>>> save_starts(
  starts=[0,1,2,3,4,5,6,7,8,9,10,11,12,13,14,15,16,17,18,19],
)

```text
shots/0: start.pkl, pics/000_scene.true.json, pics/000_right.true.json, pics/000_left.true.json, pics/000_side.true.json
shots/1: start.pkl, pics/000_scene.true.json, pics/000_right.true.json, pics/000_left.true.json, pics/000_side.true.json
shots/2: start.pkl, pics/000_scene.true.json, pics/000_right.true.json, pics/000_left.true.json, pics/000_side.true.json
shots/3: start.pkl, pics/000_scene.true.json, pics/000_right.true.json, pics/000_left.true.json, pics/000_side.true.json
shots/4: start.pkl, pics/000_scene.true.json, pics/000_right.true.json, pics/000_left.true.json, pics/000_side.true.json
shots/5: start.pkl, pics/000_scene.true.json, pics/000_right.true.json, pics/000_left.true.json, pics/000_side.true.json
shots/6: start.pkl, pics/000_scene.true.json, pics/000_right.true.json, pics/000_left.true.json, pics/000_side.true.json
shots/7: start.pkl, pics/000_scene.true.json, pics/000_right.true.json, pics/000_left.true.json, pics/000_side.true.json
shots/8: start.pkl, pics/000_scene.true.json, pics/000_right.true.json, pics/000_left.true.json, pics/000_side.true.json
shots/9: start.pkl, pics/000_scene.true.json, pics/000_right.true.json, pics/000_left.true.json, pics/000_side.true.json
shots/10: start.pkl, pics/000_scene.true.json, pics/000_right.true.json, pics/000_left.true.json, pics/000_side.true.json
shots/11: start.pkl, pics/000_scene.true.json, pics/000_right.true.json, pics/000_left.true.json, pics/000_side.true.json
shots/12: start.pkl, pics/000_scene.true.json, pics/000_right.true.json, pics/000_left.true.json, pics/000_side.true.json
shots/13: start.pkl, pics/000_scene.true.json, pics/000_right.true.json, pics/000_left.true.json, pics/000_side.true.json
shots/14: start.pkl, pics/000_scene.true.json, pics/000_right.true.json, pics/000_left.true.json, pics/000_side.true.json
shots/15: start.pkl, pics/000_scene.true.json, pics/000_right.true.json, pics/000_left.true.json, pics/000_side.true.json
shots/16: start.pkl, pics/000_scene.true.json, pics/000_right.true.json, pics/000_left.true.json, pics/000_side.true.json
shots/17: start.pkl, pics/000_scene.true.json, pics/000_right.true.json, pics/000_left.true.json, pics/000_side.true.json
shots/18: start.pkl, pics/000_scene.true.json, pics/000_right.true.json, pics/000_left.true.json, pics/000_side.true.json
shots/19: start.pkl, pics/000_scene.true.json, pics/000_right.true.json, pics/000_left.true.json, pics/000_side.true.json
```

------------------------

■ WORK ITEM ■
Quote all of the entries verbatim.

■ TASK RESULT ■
>>> save_starts(
  starts=[0,1,2,3,4,5,6,7,8,9,10,11,12,13,14,15,16,17,18,19],
)

```text
shots/0: start.pkl, pics/000_scene.true.json, pics/000_right.true.json, pics/000_left.true.json, pics/000_side.true.json
shots/1: start.pkl, pics/000_scene.true.json, pics/000_right.true.json, pics/000_left.true.json, pics/000_side.true.json
shots/2: start.pkl, pics/000_scene.true.json, pics/000_right.true.json, pics/000_left.true.json, pics/000_side.true.json
shots/3: start.pkl, pics/000_scene.true.json, pics/000_right.true.json, pics/000_left.true.json, pics/000_side.true.json
shots/4: start.pkl, pics/000_scene.true.json, pics/000_right.true.json, pics/000_left.true.json, pics/000_side.true.json
shots/5: start.pkl, pics/000_scene.true.json, pics/000_right.true.json, pics/000_left.true.json, pics/000_side.true.json
shots/6: start.pkl, pics/000_scene.true.json, pics/000_right.true.json, pics/000_left.true.json, pics/000_side.true.json
shots/7: start.pkl, pics/000_scene.true.json, pics/000_right.true.json, pics/000_left.true.json, pics/000_side.true.json
shots/8: start.pkl, pics/000_scene.true.json, pics/000_right.true.json, pics/000_left.true.json, pics/000_side.true.json
shots/9: start.pkl, pics/000_scene.true.json, pics/000_right.true.json, pics/000_left.true.json, pics/000_side.true.json
shots/10: start.pkl, pics/000_scene.true.json, pics/000_right.true.json, pics/000_left.true.json, pics/000_side.true.json
shots/11: start.pkl, pics/000_scene.true.json, pics/000_right.true.json, pics/000_left.true.json, pics/000_side.true.json
shots/12: start.pkl, pics/000_scene.true.json, pics/000_right.true.json, pics/000_left.true.json, pics/000_side.true.json
shots/13: start.pkl, pics/000_scene.true.json, pics/000_right.true.json, pics/000_left.true.json, pics/000_side.true.json
shots/14: start.pkl, pics/000_scene.true.json, pics/000_right.true.json, pics/000_left.true.json, pics/000_side.true.json
shots/15: start.pkl, pics/000_scene.true.json, pics/000_right.true.json, pics/000_left.true.json, pics/000_side.true.json
shots/16: start.pkl, pics/000_scene.true.json, pics/000_right.true.json, pics/000_left.true.json, pics/000_side.true.json
shots/17: start.pkl, pics/000_scene.true.json, pics/000_right.true.json, pics/000_left.true.json, pics/000_side.true.json
shots/18: start.pkl, pics/000_scene.true.json, pics/000_right.true.json, pics/000_left.true.json, pics/000_side.true.json
shots/19: start.pkl, pics/000_scene.true.json, pics/000_right.true.json, pics/000_left.true.json, pics/000_side.true.json
```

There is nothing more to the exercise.